Consider a stream of elements $s_1s_2\ldots s_N$. A counter-based frequency estimation algorithm uses $m$ counters and is required to answer queries of the form "How many times did $x$ appear"?
It is well known that answering such queries to within a one-sided additive error of $N/(k+1)$ requires at least $k$ counters by any deterministic algorithm (see here).
Assume we allow randomized algorithms for the task.
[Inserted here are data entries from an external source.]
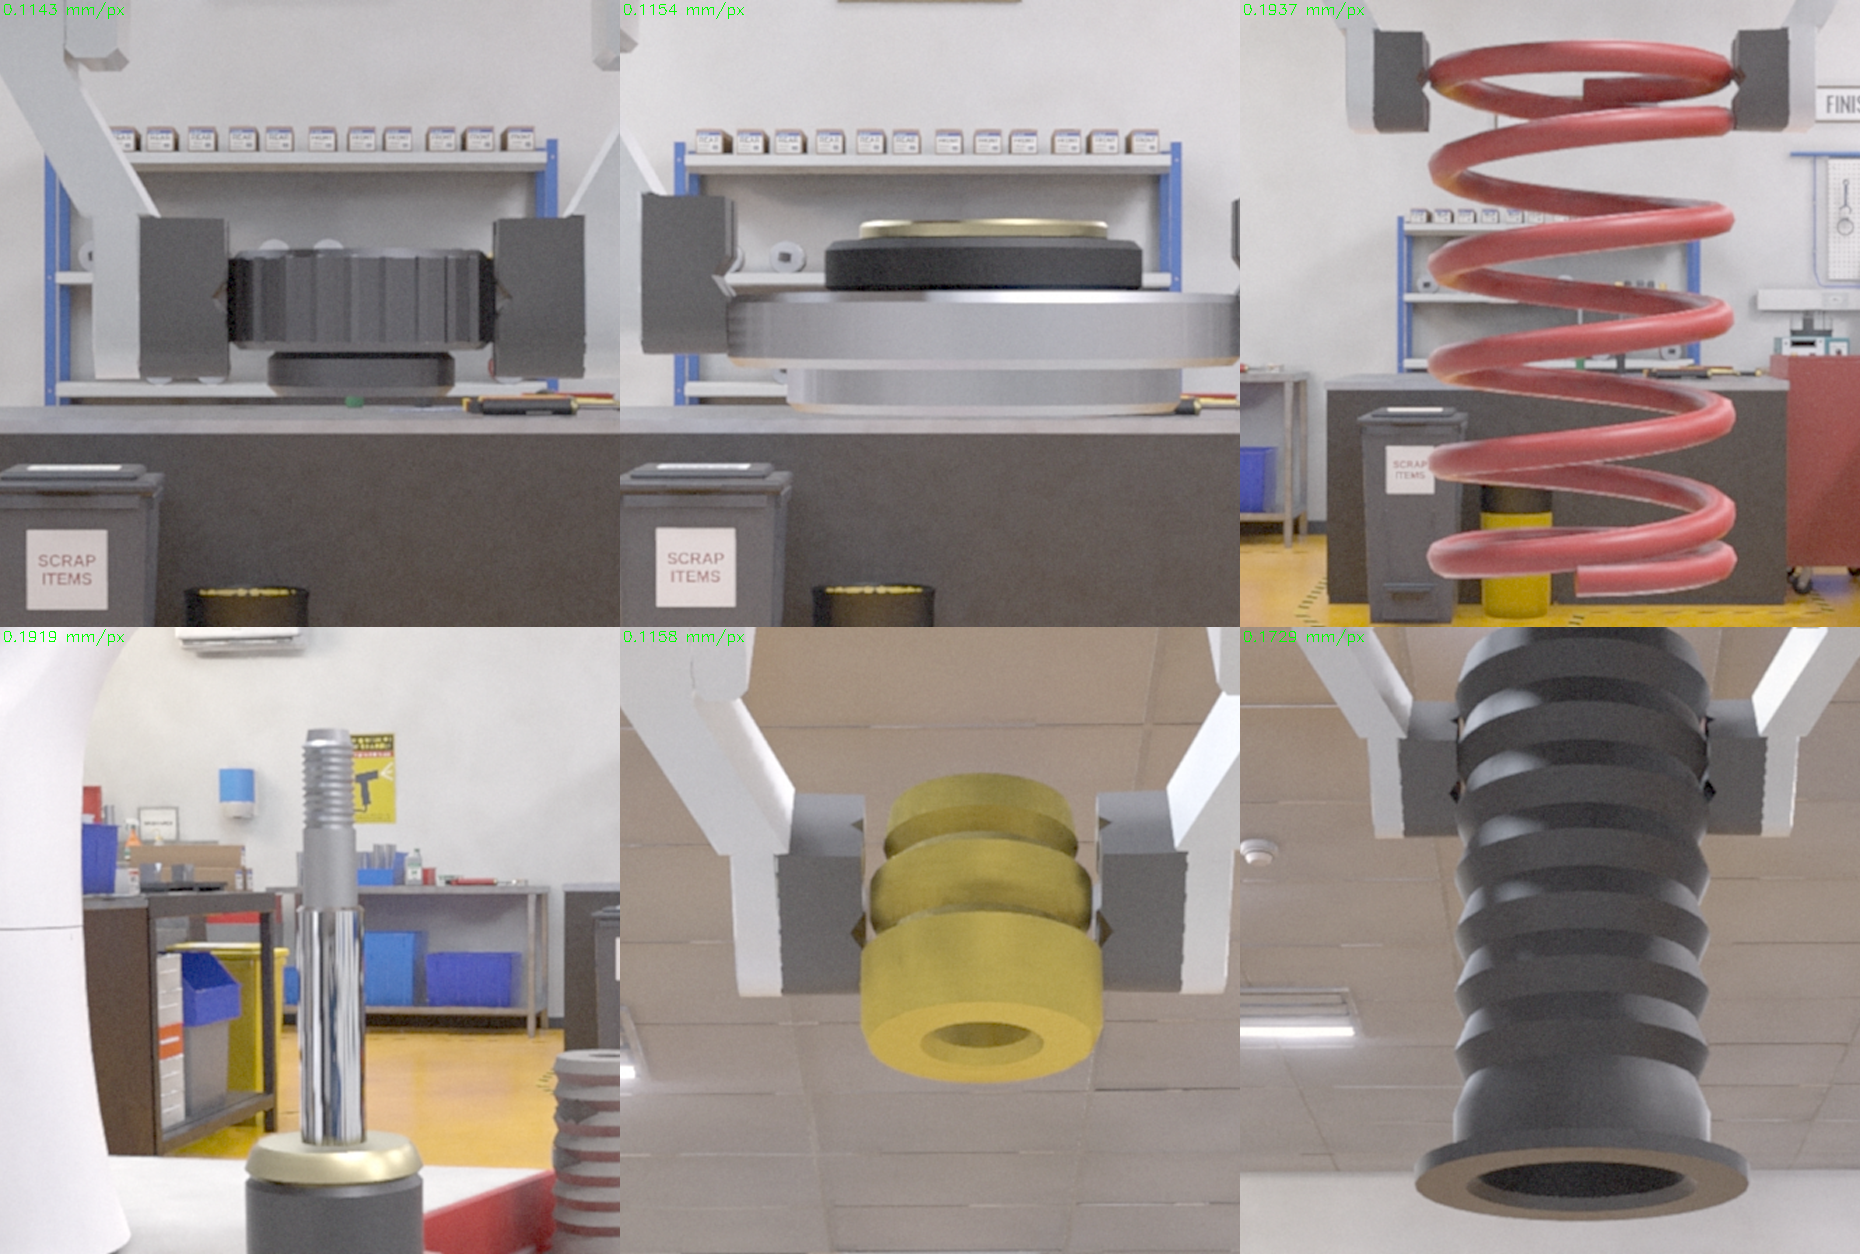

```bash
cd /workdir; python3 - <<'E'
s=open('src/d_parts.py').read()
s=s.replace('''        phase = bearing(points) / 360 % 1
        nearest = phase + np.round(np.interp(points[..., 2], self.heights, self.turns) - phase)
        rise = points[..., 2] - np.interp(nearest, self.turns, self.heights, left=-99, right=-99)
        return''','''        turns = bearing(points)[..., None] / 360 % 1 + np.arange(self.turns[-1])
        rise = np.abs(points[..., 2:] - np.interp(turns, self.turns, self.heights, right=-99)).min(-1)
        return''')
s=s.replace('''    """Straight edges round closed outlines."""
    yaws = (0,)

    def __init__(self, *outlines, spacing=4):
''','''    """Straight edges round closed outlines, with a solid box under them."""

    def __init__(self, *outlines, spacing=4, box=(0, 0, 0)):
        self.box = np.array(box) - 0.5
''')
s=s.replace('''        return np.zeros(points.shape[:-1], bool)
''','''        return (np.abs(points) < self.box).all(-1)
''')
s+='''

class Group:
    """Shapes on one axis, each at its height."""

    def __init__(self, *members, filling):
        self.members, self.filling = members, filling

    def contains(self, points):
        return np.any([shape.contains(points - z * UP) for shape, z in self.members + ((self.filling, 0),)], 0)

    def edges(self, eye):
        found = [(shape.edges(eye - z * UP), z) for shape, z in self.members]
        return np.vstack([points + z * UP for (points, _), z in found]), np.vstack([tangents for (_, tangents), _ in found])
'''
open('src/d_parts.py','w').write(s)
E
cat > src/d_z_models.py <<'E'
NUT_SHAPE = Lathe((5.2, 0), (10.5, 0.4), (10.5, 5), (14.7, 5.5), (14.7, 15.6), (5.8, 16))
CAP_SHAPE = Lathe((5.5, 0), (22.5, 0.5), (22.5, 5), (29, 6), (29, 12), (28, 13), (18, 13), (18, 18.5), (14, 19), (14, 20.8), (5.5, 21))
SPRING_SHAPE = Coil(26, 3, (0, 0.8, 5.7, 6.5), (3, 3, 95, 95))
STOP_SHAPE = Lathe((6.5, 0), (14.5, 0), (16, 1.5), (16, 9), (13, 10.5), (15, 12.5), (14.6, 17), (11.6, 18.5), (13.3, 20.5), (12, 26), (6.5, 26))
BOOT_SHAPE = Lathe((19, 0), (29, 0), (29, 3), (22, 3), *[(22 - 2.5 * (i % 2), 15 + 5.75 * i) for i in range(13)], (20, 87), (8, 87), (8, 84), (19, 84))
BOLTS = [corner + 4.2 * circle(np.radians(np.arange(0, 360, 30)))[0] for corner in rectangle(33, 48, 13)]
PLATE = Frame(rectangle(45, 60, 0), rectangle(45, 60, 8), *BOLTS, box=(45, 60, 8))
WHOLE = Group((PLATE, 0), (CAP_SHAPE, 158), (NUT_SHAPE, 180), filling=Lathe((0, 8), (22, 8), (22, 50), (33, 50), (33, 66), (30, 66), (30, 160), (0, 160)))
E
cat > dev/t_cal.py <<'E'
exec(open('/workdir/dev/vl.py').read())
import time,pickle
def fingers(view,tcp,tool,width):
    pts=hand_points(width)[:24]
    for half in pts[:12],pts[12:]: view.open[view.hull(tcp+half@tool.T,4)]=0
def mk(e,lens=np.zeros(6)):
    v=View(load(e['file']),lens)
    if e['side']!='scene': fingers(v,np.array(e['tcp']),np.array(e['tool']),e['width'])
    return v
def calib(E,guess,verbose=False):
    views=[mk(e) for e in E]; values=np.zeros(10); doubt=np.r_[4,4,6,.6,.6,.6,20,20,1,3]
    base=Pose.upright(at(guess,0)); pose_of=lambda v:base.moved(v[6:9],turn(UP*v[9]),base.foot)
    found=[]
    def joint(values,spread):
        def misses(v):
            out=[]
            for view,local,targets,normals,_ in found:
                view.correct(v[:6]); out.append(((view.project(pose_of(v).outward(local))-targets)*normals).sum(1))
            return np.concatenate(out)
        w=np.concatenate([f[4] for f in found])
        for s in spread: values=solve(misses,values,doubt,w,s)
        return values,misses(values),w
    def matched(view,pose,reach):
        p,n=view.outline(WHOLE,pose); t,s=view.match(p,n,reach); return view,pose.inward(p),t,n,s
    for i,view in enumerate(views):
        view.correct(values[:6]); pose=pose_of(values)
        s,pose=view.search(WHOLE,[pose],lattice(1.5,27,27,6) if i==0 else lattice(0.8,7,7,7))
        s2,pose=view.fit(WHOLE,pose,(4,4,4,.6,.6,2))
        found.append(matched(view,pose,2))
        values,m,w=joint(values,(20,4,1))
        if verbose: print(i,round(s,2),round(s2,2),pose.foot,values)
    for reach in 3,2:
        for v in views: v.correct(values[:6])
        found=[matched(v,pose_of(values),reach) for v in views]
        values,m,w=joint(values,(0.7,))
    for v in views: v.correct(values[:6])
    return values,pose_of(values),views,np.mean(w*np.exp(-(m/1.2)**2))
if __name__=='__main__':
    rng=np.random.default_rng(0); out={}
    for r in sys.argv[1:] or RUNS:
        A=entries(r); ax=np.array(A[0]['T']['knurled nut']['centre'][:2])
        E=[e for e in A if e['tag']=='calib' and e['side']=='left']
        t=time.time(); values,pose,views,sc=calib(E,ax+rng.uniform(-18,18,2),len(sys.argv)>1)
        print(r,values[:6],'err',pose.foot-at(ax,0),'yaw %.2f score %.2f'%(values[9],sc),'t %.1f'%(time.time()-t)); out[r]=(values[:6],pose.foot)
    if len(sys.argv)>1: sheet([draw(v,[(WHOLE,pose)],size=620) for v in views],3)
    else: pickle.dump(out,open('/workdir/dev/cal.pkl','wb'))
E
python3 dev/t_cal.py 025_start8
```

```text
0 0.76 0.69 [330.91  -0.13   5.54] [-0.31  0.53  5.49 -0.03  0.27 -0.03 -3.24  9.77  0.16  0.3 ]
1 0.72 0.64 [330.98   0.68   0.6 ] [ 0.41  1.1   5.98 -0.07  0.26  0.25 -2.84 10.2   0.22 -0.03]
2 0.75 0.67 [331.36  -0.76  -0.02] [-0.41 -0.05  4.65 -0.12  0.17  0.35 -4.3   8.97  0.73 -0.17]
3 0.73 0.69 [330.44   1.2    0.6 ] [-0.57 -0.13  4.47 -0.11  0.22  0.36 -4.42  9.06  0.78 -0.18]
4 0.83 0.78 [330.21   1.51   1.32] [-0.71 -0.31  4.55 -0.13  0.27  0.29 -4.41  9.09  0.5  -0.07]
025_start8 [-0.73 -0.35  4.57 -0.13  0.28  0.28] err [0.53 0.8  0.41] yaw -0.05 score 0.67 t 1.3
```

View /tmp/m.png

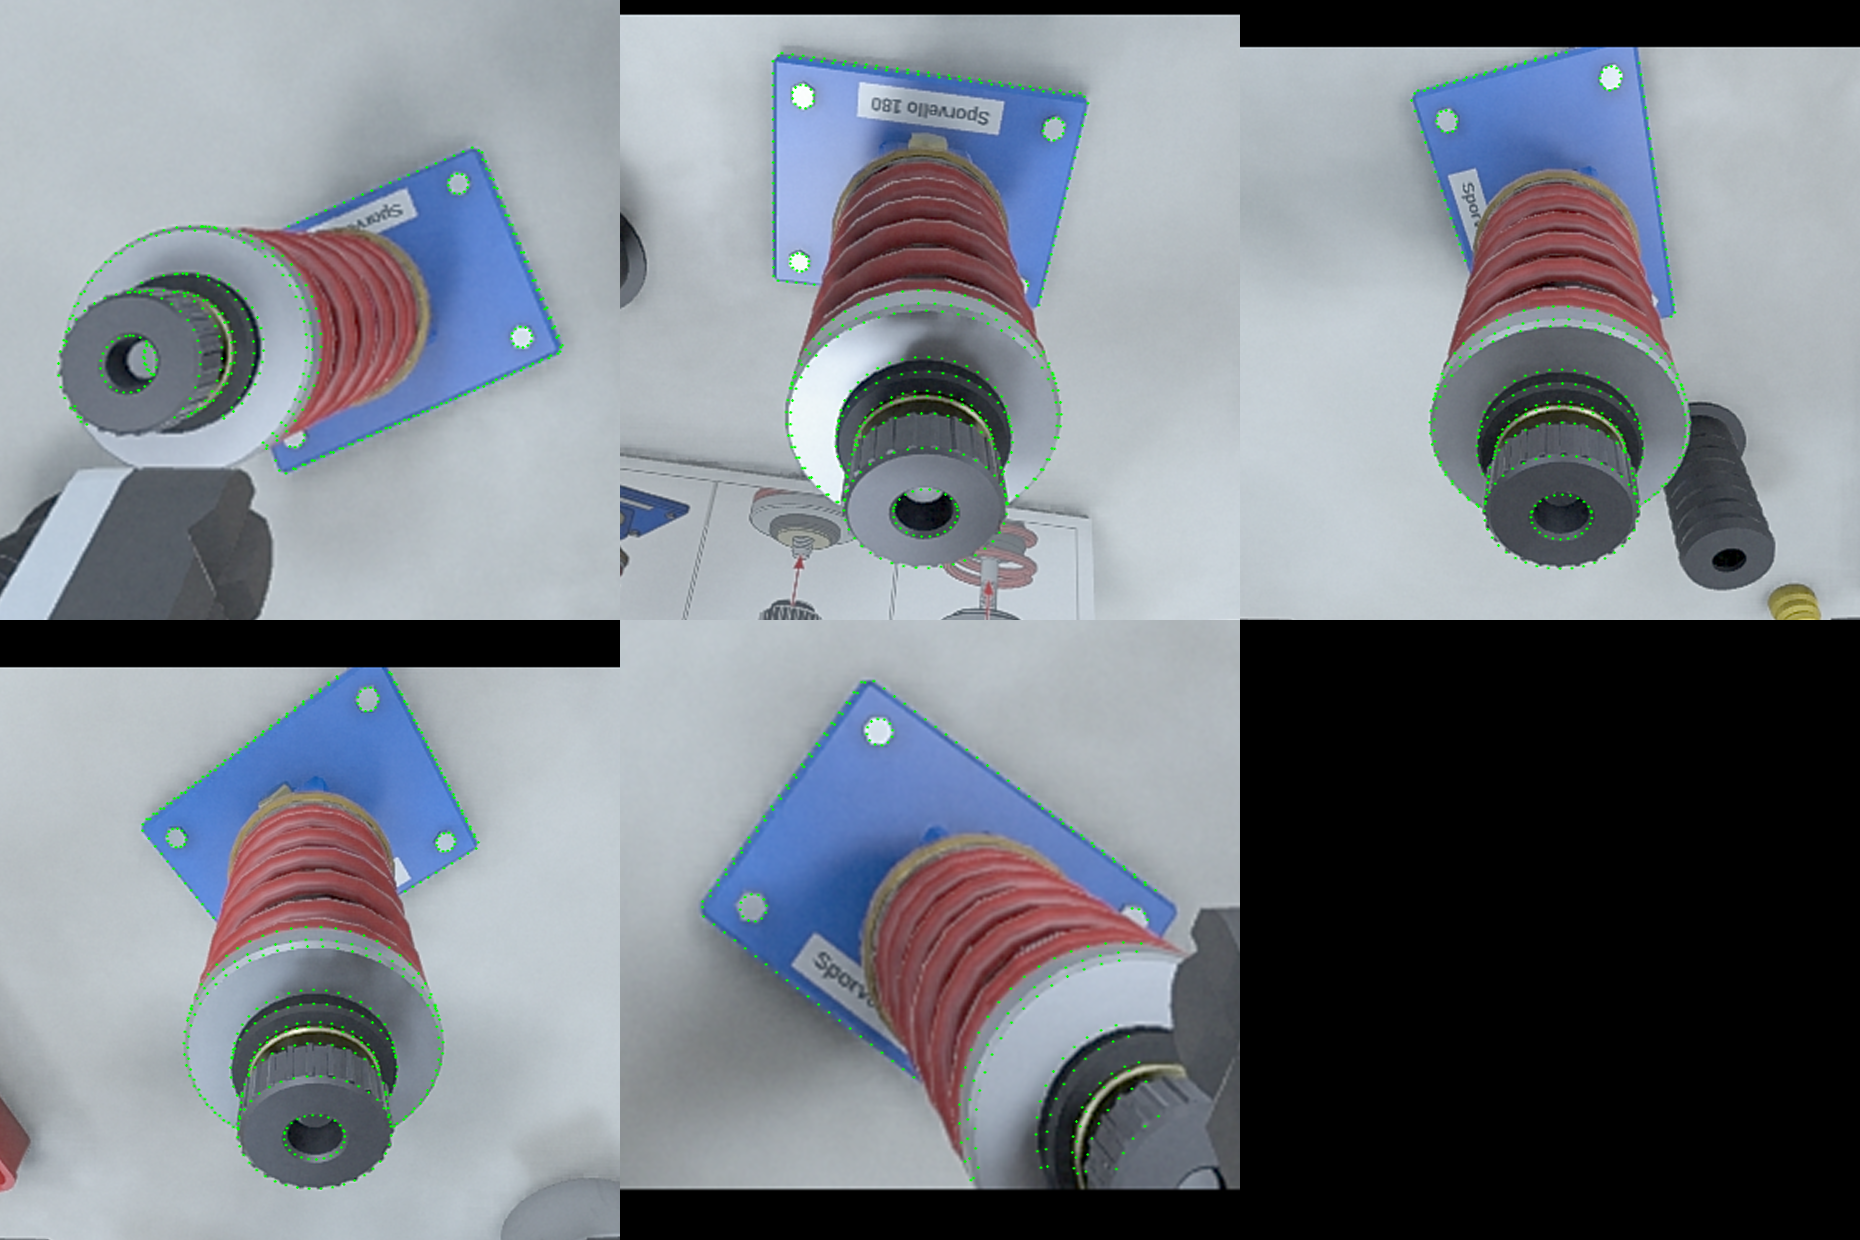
Which lower bounds (on the number of counters required) can we derive on a randomized algorithm which satisfies $$ f_x -N\epsilon\le\mathbb E(\text{query}(x))\le f_x,$$ where the expectancy is over the algorithm internal randomness?
In particular, the Majority algorithm (see 1 and [2]) is able to find a majority item in the stream using a single counter.
Is there a randomized algorithm which is able to identify, using a single counter, an element arriving at least $N(0.5-c)$ of the time for some fixed $c>0$ (with probability larger than 1/2)?
1] R. Boyer and J. Moore. A Fast Majority Vote Algorithm. Technical Report 1981-32, Institute for Computing Science, University of Texas, Austin, 1981.
2] M. Fischer and S. Salzberg. Finding a Majority Among N Votes: Solution to Problem 81-5. Journal of Algorithms, 3:376–379, 1982.